Updated: Dec 3, 2018



There are 10080 minutes a week. If you have a 30-minute instrumental lesson, that means there are 10050 minutes when you are not playing your instrument. Therefore a lesson is only 0.3% of your week. What happens to your learning during the rest of the week?


If you don’t practice in between lessons, there is a significant danger that you will have forgotten what you learnt in the lesson. Which means that the following lesson, you will just be going back over the things you learnt in the previous lesson. This makes progress slow, increasing frustration with both the student and the teacher. It also means that as improvement is gradual, the student is more likely to want to give up learning, in the belief that they are not good enough to play the instrument.


Practice is the repetition of action with the goal of improvement. Musicians, dancers, athletes all have to practice to make improvement in their chosen skill. It is the unglamorous side to being a musician as it involves long hours, often by yourself, repeating the same exercises and sections of music until it has improved.


By regularly practising it trains our brain what to do. It makes it easier for us when it comes to performing our instruments. The more we repeat an action, the easier it is for our nerves to send signals through the body as it forms a superhighway of neural pathways.


Many children of sports stars and musicians will often follow their parents into the same professions. Living in a musical environment, where someone is practising an instrument is considered part of everyday life, makes it easier for these children to establish a regular practice routine.


Tiger Woods father was a golfer, who brought Woods his first gold club for his first birthday and he then played his first game of crazy golf at eighteen months. Mozart’s was considered a child prodigy, but as his father, was a musician he was surrounded by music. Michael Howe estimates that Mozart had already done 3,500 hours of practice by the time he was 6 years old [1].


Malcolm Gladwell (2008) wrote that about the 10,000-hour rule, where it can take someone 10,000 hours of deliberate practice to become elite in their chosen domain. Most renowned artist, musicians, sport stars started learning their skill at a young age, and dedicated many hours of lessons, coaching lessons and private practice to become an expert in their field. There has been some evidence that suggests that it can take on average 450 hours of practice to reach grade one and 3,300 hours to achieve grade 8 [2].


However, there have been other studies that have found that the number of hours had no effect on other musical tasks such as sight reading and playing by ear. In her research, Susan Hallam (2011) found that the was no link between the length of time preparing for an instrumental exam and the grade the student achieved [3].

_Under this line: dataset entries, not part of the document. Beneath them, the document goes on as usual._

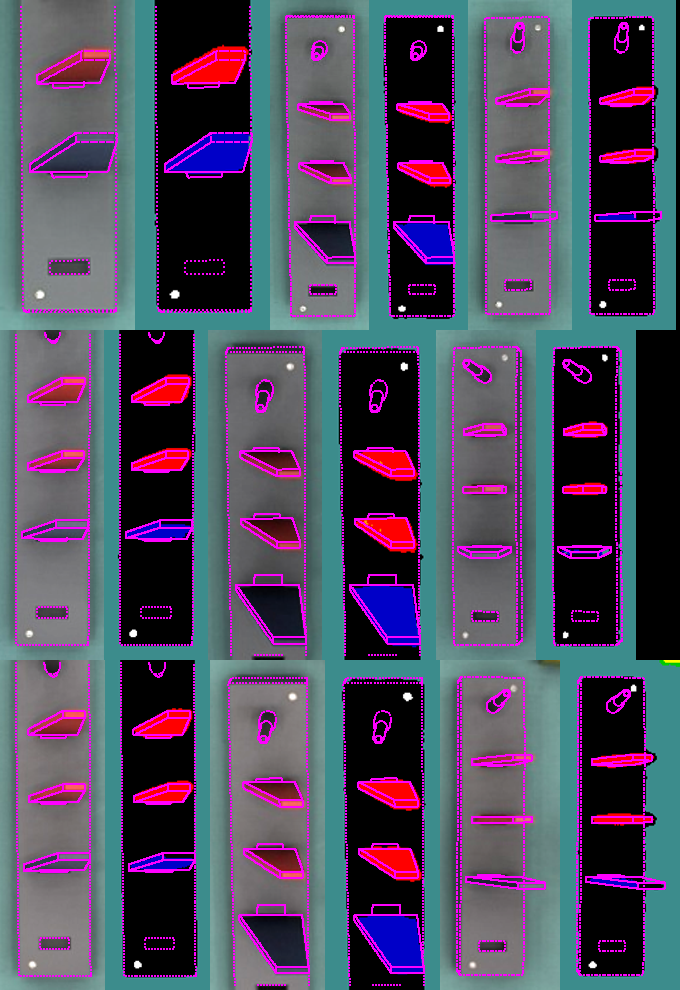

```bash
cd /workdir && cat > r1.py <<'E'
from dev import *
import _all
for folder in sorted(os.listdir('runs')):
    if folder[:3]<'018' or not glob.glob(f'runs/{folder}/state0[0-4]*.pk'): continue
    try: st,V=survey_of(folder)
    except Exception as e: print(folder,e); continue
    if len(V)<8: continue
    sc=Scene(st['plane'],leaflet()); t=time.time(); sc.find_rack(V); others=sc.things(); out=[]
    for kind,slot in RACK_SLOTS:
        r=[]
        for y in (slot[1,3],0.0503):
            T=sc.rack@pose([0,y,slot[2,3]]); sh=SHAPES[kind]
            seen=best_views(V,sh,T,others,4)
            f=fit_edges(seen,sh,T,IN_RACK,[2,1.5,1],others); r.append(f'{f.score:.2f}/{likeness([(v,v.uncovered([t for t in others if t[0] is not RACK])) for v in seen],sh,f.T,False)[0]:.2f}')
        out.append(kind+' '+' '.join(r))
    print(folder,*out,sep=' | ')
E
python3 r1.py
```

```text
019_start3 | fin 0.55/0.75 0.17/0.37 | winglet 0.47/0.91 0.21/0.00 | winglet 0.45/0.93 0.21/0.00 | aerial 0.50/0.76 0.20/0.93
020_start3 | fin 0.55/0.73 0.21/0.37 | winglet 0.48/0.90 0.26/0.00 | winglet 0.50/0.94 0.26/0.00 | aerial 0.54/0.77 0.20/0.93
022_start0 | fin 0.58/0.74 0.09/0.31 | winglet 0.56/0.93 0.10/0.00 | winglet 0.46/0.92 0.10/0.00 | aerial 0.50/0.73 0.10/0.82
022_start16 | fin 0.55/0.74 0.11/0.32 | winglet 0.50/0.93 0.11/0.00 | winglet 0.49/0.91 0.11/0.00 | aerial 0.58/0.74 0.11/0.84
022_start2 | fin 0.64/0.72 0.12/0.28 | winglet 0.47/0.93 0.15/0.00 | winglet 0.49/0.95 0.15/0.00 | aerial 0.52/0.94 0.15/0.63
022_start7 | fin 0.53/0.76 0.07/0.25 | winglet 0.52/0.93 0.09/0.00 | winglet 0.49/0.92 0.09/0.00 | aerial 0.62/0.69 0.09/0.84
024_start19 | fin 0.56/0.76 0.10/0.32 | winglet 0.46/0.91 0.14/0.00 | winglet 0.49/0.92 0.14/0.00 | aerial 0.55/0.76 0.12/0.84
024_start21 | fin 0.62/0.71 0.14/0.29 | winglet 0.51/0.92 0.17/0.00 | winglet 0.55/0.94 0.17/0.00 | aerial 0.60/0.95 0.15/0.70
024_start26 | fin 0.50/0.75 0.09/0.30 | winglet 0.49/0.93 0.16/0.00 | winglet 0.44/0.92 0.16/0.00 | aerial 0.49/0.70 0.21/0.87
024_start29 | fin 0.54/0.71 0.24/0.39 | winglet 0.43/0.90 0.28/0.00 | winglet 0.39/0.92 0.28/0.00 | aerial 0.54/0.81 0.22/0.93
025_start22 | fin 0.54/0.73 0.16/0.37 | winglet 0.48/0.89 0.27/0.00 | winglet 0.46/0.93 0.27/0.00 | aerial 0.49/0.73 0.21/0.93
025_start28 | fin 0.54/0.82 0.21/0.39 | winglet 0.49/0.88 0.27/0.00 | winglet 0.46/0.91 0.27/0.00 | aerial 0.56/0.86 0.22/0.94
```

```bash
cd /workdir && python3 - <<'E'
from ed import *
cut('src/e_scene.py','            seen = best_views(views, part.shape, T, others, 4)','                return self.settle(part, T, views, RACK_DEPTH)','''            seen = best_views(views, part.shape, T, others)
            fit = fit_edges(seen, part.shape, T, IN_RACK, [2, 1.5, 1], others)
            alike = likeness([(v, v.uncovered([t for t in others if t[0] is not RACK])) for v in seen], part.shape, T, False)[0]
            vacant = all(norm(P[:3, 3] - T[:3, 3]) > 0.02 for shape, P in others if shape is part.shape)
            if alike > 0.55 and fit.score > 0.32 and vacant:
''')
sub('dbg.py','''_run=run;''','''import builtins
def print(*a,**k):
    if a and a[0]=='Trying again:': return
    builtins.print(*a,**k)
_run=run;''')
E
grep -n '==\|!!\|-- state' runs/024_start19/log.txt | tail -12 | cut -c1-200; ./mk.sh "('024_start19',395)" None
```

This suggests that it not just the amount of hours that a student puts into their practice, but the quality of their practice that indicates student progress in their chosen instrument.



References

[1] Michael Howe (2001). Genius Explained

[2] John A. Sloboda, Jane W. Davidson, Michael J.A. Howe and Derek G. Moore. (2996) The role of price in the development of performing musicians. The British Journal of Psychology. Vol. 87, issue 2 pages 287- 309

[3] Hallam, S. (2011). What predicts level of expertise attained, quality of performance and future musical aspiration in young instrumental players? Psychology of Music, 40, 652-80

Malcolm Gladwell (2008). Outliers: The Story Of Success.